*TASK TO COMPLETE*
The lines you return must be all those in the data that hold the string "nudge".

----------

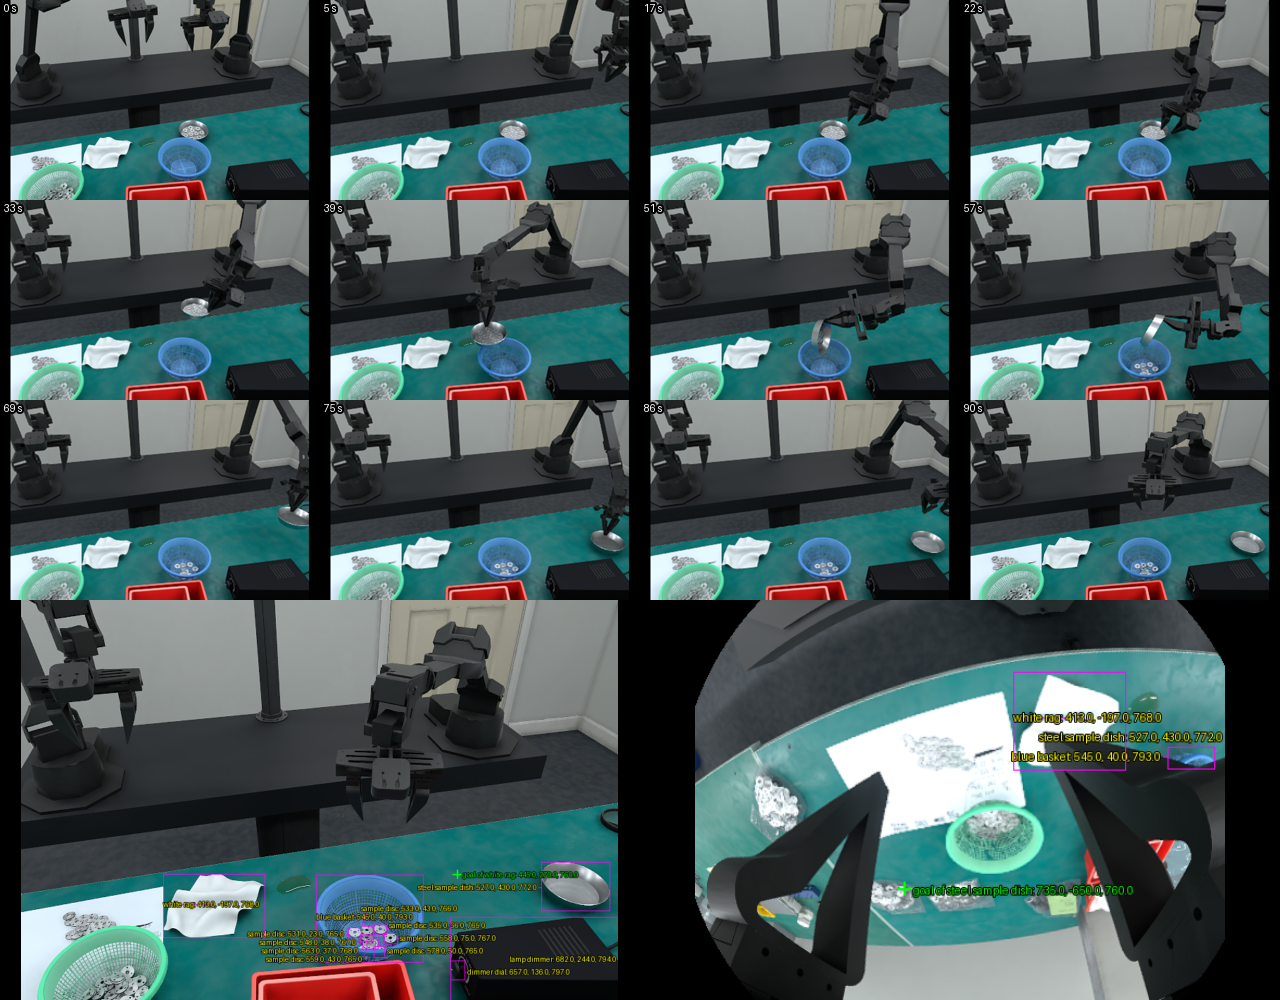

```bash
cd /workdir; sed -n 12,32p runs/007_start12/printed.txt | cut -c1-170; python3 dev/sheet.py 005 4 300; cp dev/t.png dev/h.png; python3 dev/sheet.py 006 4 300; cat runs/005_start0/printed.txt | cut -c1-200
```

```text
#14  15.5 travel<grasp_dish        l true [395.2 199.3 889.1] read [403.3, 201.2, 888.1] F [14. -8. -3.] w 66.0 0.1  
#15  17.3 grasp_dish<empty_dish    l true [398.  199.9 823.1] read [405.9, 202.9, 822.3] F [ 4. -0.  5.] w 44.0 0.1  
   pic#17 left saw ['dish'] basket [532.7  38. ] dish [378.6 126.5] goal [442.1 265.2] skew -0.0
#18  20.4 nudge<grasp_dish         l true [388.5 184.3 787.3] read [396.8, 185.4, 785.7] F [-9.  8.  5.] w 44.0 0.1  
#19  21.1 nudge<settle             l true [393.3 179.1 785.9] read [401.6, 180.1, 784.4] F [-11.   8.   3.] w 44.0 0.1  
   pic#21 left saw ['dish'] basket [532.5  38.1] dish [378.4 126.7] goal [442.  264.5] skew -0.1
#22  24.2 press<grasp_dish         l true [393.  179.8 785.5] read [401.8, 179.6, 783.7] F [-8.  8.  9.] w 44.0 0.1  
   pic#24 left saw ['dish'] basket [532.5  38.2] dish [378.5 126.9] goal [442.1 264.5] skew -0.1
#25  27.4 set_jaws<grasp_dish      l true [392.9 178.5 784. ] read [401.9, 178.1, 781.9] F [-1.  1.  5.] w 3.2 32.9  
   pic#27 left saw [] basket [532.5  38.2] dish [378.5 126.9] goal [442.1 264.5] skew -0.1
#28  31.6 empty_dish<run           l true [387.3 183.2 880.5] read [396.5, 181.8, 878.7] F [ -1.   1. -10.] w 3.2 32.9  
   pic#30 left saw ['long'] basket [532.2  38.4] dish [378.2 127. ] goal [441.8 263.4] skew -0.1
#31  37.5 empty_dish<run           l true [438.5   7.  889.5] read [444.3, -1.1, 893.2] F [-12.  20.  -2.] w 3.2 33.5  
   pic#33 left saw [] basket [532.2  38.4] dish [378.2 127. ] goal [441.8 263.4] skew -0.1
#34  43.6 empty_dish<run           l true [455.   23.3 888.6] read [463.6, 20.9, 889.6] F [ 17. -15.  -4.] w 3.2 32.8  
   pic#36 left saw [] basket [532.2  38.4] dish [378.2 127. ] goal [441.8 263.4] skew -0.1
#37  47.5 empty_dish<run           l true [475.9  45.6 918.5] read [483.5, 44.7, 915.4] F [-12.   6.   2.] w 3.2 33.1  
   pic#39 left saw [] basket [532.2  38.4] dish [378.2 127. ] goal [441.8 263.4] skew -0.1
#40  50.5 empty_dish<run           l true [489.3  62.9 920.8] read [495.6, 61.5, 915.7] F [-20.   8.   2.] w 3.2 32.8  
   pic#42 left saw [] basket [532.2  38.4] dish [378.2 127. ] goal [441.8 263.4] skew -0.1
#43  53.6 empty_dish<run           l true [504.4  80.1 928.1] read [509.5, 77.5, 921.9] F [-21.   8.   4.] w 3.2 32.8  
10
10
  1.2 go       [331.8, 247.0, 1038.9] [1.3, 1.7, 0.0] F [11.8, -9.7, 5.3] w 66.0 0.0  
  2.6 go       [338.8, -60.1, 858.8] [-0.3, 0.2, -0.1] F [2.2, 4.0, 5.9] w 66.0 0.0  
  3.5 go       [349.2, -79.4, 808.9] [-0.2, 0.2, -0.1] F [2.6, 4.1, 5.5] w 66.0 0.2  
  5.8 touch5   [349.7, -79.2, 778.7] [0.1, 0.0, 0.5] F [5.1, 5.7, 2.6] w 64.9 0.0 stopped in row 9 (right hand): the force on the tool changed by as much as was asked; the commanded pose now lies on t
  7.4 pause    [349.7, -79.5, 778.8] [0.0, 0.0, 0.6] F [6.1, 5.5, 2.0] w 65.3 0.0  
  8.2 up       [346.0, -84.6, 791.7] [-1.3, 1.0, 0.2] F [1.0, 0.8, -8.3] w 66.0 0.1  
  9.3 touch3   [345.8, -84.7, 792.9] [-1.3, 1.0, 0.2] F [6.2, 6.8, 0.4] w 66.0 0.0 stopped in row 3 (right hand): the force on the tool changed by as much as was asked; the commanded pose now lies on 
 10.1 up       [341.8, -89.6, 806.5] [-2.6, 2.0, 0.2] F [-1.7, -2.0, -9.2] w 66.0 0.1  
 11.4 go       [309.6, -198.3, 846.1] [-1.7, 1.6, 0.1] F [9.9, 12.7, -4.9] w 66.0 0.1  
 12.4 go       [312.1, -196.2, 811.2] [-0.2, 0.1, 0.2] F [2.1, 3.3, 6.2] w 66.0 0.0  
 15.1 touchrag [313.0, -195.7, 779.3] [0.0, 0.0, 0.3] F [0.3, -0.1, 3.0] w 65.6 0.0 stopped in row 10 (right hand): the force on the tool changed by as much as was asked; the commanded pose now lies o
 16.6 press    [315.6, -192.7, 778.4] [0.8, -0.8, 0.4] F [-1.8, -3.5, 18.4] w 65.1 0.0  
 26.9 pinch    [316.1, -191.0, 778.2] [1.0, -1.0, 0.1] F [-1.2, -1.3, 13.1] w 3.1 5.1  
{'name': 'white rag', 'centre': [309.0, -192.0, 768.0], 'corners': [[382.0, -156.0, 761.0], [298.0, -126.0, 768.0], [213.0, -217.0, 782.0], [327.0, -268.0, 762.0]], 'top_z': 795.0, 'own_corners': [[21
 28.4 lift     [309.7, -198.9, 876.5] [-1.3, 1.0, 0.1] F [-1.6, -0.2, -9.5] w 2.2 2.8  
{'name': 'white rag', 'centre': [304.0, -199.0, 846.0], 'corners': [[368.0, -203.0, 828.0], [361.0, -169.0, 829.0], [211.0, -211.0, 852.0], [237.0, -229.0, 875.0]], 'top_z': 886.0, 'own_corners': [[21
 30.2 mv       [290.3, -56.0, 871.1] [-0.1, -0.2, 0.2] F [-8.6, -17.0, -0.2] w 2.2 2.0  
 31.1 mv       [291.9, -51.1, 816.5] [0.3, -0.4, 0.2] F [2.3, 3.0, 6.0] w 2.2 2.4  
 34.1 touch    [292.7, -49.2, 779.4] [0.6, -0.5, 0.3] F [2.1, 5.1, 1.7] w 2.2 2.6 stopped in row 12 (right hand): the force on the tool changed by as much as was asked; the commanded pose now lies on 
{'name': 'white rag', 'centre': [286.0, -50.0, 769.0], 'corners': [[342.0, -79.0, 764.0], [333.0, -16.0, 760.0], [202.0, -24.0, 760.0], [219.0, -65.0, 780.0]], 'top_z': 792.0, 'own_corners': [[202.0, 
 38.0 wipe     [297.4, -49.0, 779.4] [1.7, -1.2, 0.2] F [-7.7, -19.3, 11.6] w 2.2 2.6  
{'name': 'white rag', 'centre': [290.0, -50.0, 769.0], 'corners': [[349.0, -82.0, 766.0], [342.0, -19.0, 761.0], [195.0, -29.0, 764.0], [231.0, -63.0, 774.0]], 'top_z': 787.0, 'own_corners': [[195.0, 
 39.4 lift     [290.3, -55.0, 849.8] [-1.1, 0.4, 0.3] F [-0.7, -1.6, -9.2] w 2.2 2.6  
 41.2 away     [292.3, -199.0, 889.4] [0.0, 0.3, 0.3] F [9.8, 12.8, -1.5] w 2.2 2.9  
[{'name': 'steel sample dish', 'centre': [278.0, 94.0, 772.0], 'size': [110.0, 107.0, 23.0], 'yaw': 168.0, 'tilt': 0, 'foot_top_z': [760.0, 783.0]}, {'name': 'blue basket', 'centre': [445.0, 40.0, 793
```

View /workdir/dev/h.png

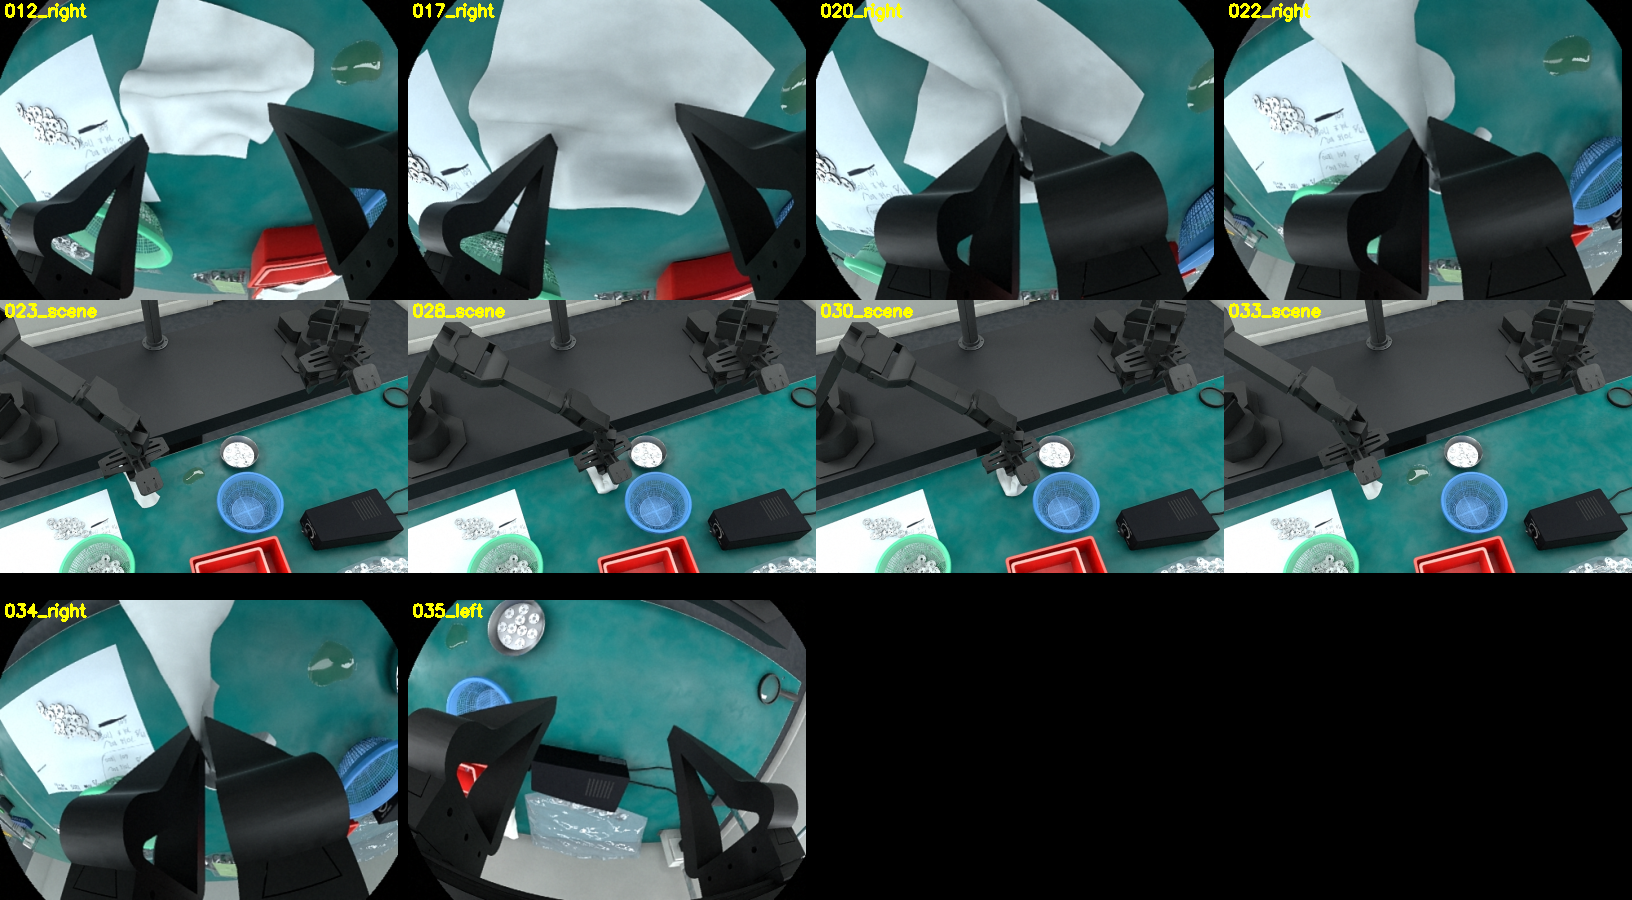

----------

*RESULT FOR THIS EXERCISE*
#18  20.4 nudge<grasp_dish         l true [388.5 184.3 787.3] read [396.8, 185.4, 785.7] F [-9.  8.  5.] w 44.0 0.1  
#19  21.1 nudge<settle             l true [393.3 179.1 785.9] read [401.6, 180.1, 784.4] F [-11.   8.   3.] w 44.0 0.1  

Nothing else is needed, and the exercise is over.